The Chassidic attitude to secular governments and their educational institutions is also greatly coloured by mystical teachings within Judaism which promote the idea that non-Jewish souls are inferior and less pure. While more universalist thinkers such as Rambam and Rabbi S. R. Hirsch follow the teaching of Rabbi Akiva in Avot (3:14) that “Beloved is humanity, for it was created in God's image”, Chassidic thinkers have consistently sought to emphasise the gulf between Jewish and non-Jewish souls (as I have examined here).

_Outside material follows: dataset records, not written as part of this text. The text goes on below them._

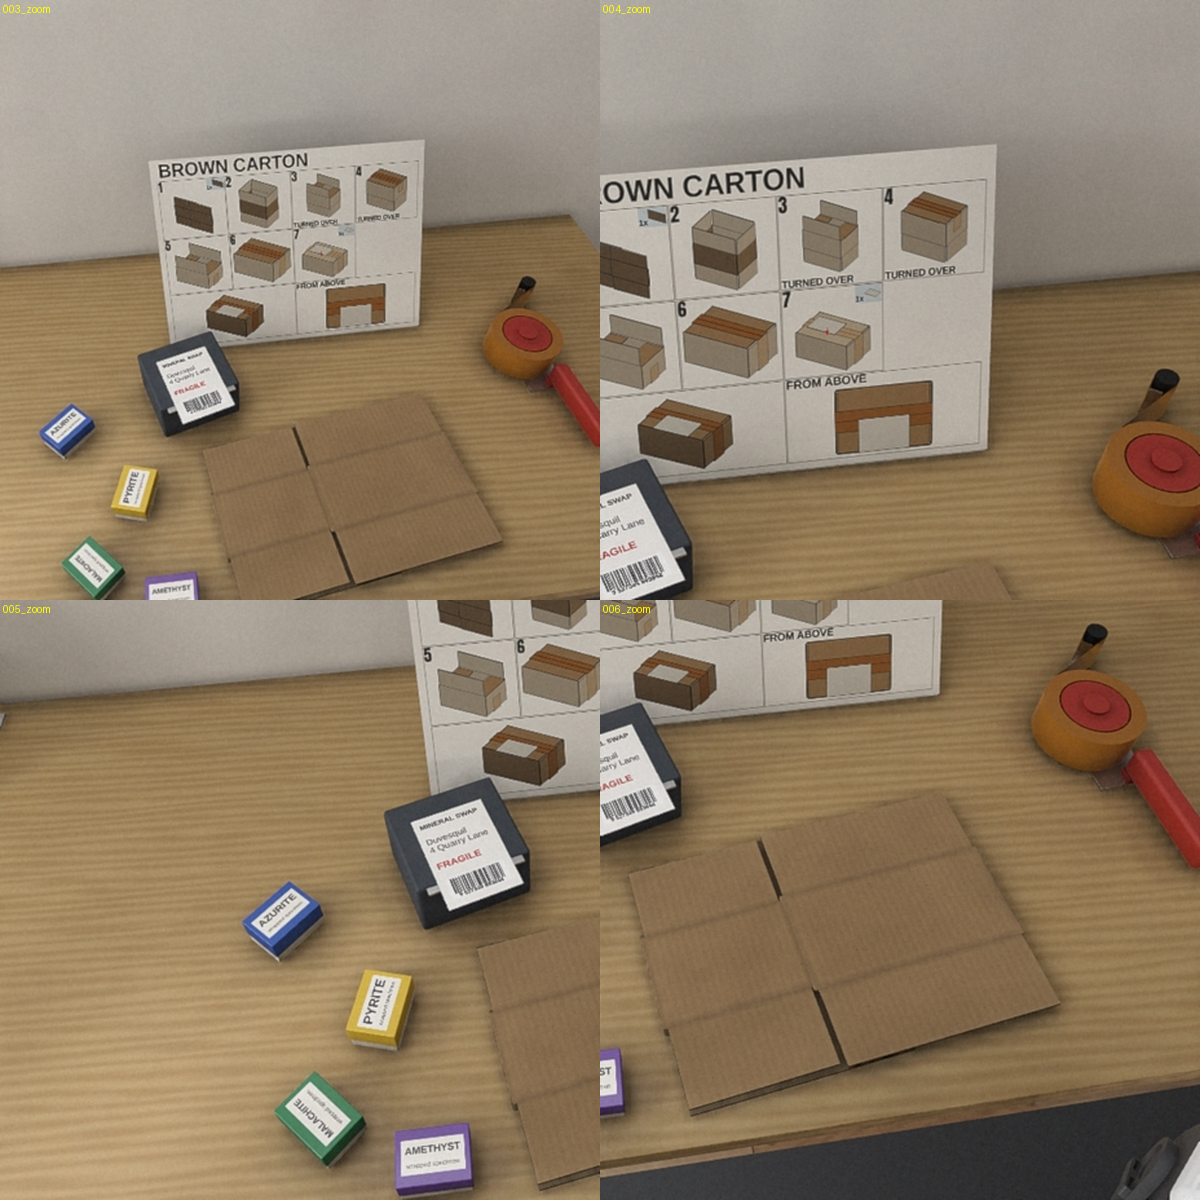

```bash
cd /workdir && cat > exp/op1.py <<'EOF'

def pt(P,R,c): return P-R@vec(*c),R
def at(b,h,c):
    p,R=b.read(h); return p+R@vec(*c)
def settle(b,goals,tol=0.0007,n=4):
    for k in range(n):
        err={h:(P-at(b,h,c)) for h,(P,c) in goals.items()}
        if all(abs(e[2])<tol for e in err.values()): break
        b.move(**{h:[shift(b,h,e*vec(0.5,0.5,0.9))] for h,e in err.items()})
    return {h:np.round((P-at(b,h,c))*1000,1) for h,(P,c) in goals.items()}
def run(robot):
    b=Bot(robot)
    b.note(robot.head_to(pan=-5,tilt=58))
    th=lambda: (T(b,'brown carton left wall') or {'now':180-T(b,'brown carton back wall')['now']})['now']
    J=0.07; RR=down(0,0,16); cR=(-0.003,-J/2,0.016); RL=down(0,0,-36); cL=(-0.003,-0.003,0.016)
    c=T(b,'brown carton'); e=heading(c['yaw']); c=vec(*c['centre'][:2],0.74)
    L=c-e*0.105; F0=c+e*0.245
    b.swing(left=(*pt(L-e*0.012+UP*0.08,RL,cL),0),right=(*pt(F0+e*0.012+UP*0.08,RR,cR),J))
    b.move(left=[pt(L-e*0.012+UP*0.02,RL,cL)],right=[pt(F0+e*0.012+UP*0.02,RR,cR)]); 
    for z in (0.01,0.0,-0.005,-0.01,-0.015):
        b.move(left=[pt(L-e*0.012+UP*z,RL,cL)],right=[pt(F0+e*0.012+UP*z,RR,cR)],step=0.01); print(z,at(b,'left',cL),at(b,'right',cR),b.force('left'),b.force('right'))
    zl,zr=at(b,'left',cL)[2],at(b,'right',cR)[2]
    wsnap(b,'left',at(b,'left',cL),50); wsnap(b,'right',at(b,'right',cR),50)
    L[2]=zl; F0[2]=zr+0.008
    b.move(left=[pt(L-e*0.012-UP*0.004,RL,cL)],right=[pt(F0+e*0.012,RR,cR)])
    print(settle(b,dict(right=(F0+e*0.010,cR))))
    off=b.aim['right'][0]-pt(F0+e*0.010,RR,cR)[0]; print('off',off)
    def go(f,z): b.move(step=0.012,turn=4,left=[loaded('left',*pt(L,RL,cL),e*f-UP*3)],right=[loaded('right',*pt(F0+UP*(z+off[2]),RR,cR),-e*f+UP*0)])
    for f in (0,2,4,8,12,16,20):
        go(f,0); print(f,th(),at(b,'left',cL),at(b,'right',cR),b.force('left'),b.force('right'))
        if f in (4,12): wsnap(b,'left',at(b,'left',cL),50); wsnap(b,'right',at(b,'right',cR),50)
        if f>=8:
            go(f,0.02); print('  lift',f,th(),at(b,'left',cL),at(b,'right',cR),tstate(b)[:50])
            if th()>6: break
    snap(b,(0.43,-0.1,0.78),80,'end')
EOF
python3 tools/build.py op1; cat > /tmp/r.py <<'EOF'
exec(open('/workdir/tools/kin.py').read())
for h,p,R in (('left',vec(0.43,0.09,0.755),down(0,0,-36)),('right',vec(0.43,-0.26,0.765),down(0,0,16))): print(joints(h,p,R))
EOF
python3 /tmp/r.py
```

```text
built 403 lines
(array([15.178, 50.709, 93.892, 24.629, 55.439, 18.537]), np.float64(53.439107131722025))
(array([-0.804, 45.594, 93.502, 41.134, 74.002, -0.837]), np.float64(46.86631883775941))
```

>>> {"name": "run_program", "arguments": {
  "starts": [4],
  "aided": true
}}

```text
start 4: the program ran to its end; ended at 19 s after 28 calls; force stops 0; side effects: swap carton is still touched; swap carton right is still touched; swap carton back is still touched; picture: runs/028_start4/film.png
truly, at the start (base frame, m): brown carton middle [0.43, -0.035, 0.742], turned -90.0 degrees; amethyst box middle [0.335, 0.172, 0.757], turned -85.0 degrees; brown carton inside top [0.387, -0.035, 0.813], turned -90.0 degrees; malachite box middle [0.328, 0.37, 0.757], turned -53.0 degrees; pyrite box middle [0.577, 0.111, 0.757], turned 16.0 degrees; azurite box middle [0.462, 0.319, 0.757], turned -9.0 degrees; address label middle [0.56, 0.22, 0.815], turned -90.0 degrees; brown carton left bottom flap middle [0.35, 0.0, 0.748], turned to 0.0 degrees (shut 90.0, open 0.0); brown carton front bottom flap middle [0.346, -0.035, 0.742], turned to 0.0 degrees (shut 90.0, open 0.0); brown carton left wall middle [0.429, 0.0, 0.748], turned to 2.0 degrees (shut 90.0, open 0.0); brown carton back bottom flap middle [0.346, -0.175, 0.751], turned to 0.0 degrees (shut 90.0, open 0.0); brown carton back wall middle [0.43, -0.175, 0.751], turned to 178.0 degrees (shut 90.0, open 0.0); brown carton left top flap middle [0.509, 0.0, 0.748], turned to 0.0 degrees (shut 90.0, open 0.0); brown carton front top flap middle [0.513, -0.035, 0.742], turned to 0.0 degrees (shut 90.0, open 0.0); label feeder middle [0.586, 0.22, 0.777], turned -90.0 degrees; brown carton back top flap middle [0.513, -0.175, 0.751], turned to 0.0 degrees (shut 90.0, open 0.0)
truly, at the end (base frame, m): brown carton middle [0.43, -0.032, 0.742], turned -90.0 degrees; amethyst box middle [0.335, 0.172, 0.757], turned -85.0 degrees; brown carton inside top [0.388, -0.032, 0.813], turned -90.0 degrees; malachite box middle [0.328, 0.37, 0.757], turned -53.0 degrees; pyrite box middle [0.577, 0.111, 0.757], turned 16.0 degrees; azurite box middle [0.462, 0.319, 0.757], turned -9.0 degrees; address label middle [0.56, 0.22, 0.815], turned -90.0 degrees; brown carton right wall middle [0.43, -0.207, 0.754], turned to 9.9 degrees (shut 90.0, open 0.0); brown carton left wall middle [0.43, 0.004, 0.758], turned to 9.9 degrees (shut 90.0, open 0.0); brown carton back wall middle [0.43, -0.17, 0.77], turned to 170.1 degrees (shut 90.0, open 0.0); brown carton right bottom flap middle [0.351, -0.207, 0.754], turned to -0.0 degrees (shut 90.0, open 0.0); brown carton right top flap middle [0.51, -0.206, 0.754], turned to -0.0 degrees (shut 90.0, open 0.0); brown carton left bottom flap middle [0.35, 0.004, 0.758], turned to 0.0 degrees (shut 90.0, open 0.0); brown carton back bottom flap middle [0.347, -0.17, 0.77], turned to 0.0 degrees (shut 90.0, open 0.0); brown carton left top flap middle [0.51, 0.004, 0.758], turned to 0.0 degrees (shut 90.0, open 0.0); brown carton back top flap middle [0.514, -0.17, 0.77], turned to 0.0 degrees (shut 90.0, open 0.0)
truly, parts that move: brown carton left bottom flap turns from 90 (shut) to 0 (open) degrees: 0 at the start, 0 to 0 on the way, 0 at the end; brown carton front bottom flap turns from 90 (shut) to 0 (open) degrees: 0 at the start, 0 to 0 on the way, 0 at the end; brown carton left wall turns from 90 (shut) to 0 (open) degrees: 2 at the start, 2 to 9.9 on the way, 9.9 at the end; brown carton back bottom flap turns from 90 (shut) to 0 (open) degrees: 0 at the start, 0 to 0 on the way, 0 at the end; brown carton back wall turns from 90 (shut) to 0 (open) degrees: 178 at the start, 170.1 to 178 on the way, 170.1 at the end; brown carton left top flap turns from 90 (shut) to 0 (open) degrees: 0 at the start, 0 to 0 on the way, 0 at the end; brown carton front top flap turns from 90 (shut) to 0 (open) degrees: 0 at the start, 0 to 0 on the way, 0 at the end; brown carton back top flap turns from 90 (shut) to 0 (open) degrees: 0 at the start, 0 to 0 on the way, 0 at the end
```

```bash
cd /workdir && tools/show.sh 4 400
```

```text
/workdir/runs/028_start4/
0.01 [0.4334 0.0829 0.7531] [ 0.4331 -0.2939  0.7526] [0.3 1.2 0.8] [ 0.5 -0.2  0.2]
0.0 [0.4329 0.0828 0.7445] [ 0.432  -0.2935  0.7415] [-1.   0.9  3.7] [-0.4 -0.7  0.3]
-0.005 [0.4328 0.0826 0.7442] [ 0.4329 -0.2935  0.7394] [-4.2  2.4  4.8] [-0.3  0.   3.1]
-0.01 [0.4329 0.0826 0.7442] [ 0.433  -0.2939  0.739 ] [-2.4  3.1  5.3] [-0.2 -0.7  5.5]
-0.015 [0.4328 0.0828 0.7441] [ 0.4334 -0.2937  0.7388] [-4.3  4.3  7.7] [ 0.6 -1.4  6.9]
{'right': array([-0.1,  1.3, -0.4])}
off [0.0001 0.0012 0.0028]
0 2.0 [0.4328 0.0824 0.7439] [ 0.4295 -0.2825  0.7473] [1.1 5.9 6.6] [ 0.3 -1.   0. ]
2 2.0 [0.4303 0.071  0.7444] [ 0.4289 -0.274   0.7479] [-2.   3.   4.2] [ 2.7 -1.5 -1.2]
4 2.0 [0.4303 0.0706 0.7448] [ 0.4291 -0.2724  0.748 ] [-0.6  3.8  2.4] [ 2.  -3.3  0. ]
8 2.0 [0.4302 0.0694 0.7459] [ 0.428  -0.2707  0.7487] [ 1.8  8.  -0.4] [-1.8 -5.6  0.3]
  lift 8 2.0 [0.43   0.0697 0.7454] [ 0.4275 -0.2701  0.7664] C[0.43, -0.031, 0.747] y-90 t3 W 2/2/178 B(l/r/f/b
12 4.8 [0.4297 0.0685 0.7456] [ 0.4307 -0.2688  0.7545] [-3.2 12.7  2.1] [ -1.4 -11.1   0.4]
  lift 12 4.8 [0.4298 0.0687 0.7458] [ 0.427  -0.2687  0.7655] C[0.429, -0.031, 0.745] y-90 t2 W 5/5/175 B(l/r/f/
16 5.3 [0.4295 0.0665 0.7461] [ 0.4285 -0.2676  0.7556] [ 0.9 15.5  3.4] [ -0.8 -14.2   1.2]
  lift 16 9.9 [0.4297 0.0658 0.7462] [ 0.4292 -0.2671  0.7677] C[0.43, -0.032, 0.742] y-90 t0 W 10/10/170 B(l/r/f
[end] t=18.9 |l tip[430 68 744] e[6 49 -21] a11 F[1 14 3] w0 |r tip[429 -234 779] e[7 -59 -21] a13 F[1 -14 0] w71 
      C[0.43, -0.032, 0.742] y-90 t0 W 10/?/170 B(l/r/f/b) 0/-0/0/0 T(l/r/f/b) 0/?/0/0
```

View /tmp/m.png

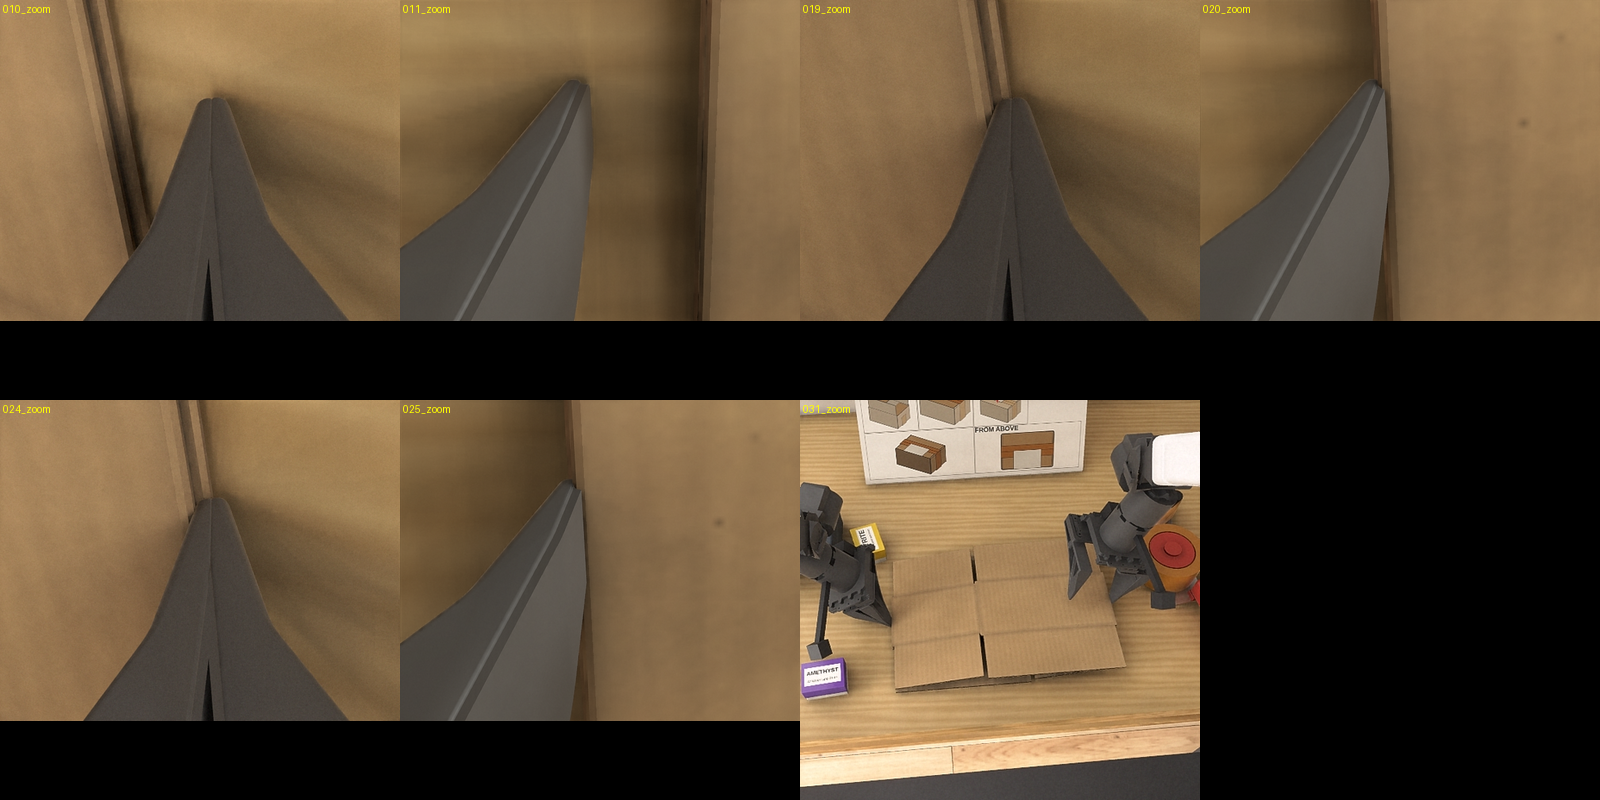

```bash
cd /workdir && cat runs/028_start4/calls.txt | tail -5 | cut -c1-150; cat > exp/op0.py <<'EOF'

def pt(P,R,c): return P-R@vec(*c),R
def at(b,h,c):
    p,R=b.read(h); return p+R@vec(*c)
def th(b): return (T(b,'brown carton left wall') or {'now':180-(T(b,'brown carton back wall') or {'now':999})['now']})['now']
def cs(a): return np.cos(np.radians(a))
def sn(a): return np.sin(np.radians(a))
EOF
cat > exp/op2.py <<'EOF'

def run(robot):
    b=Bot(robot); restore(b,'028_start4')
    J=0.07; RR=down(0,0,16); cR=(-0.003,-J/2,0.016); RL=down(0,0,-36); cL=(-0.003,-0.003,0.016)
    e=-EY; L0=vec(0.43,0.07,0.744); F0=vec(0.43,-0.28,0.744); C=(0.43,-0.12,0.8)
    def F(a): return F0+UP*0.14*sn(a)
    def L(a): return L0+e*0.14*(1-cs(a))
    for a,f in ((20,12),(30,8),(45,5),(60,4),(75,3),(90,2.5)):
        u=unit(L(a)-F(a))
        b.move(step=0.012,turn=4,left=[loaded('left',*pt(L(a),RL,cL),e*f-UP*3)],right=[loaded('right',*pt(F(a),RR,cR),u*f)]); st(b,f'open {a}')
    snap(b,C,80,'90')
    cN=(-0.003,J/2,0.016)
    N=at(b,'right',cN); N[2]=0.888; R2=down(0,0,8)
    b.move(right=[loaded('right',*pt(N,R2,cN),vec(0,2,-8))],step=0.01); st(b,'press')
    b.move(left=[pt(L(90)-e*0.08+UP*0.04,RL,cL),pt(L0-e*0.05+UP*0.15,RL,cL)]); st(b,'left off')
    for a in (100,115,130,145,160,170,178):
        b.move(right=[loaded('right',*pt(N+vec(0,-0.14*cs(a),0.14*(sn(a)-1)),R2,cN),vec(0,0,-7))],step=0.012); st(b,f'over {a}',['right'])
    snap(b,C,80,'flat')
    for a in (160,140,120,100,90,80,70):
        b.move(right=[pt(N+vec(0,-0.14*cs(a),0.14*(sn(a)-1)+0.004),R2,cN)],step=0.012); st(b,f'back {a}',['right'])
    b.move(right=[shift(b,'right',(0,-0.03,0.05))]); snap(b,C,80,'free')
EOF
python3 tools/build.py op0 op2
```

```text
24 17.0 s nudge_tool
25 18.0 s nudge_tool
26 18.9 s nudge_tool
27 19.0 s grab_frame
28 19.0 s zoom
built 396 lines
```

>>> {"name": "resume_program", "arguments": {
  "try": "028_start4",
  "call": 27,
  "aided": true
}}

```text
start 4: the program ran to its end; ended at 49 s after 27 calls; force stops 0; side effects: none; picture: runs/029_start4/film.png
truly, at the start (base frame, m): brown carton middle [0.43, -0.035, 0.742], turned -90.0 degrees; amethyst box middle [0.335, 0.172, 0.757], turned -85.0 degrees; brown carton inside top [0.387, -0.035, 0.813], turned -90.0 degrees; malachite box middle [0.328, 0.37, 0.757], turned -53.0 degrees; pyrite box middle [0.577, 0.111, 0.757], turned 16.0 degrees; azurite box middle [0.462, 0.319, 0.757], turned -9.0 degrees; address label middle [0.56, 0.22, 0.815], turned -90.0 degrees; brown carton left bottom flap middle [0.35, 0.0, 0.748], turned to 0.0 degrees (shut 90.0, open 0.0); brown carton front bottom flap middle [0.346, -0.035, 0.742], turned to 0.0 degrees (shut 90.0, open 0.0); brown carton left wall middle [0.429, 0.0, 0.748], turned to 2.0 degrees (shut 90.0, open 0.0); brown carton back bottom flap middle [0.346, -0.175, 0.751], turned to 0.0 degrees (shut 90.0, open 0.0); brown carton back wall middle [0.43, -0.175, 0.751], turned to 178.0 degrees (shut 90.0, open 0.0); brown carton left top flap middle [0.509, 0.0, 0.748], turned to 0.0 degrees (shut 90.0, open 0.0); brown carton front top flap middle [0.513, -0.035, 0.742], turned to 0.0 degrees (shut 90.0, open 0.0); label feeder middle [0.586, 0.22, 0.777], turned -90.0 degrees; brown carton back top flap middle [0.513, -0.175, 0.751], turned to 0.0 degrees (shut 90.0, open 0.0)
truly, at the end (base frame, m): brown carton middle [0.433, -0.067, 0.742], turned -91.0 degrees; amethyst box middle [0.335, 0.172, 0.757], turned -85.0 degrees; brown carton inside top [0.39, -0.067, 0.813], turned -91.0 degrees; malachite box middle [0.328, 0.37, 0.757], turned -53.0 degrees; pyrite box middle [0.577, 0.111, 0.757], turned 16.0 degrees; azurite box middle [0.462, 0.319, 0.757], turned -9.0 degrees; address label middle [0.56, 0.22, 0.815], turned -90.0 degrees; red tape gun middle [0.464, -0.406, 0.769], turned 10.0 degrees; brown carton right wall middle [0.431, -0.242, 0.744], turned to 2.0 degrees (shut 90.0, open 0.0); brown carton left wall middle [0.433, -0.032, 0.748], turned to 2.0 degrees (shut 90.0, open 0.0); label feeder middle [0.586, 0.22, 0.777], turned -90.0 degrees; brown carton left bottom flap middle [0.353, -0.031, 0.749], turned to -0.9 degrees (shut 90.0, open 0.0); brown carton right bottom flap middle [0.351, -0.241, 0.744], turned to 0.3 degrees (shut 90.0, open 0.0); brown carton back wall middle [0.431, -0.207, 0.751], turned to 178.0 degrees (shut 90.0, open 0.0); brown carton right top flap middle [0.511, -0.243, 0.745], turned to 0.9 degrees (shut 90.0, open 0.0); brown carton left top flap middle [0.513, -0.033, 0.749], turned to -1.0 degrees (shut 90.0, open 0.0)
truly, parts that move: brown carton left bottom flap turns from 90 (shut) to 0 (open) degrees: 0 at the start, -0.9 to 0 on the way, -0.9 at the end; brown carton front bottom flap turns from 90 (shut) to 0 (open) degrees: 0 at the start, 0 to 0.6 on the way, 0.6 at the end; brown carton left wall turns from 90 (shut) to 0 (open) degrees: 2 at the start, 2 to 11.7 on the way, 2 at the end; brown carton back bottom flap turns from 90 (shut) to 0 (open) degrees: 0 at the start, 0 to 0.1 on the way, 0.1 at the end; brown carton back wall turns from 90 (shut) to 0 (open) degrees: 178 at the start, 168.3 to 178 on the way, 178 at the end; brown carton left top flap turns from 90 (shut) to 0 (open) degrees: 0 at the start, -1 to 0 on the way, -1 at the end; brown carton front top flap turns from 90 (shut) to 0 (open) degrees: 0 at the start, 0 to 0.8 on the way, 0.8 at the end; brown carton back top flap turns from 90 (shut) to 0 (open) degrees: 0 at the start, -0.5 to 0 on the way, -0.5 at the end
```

This confidence in their superiority over outsiders adds to their instinctive reaction that “non-Jewish” rules aimed at ensuring that their institutions provide a proper education are to be opposed and fought. Devoid of such an education and lacking trust in the motives of outside authorities, such communities are less likely to tolerate other laws which are intended for their benefit such as health restrictions during a pandemic or safety regulations for mass Lag Be’omer celebrations.
Where does this leave us in terms of our Judaism today? It is not only Chassidic communities who pay lip service to the rebukes of Isaiah while continuing to practice a Judaism that prioritises ritual observance over basic honesty and righteousness. We all read the Haftarah just over a month ago from the first chapter of Isaiah which taught:
“You shall no longer bring vain meal-offerings, it is smoke of abomination to Me; New Moons and Sabbaths, calling convocations, I cannot [bear] iniquity with assembly. Your New Moons and your appointed seasons My soul hates, they are a burden to Me…Wash, cleanse yourselves, remove the evil of your deeds from before My eyes, cease to do evil. Learn to do good, seek justice, strengthen the robbed, perform justice for the orphan, plead the case of the widow.”
In a few weeks we will read similar verses in the Yom Kippur Haftarah which relate God’s disinterest in ritual fasting by those who are dishonest and oppress the poor. But how much do we as a wider community really take its message to heart?
This time of year is not about highlighting and bemoaning the sins and misplaced priorities of others. It is time for our religious communities as a whole to start asking ourselves difficult questions. Why is it that we are so willing to tolerate those who abuse and cheat, steal and mislead? Those who don religious garb and perform ritual observances are routinely labeled “frum thiefs” – and even encouraged and lauded for continuing such observance while in prison for fraud. When our children contrast this with how our communities reject Jews whose levels of kashrut or Shabbat observance fall below our standards – or those do not dress in accordance with communal norms – they are entitled to ask: to what extent are any of us internalising the teachings and the Judaism of our prophets?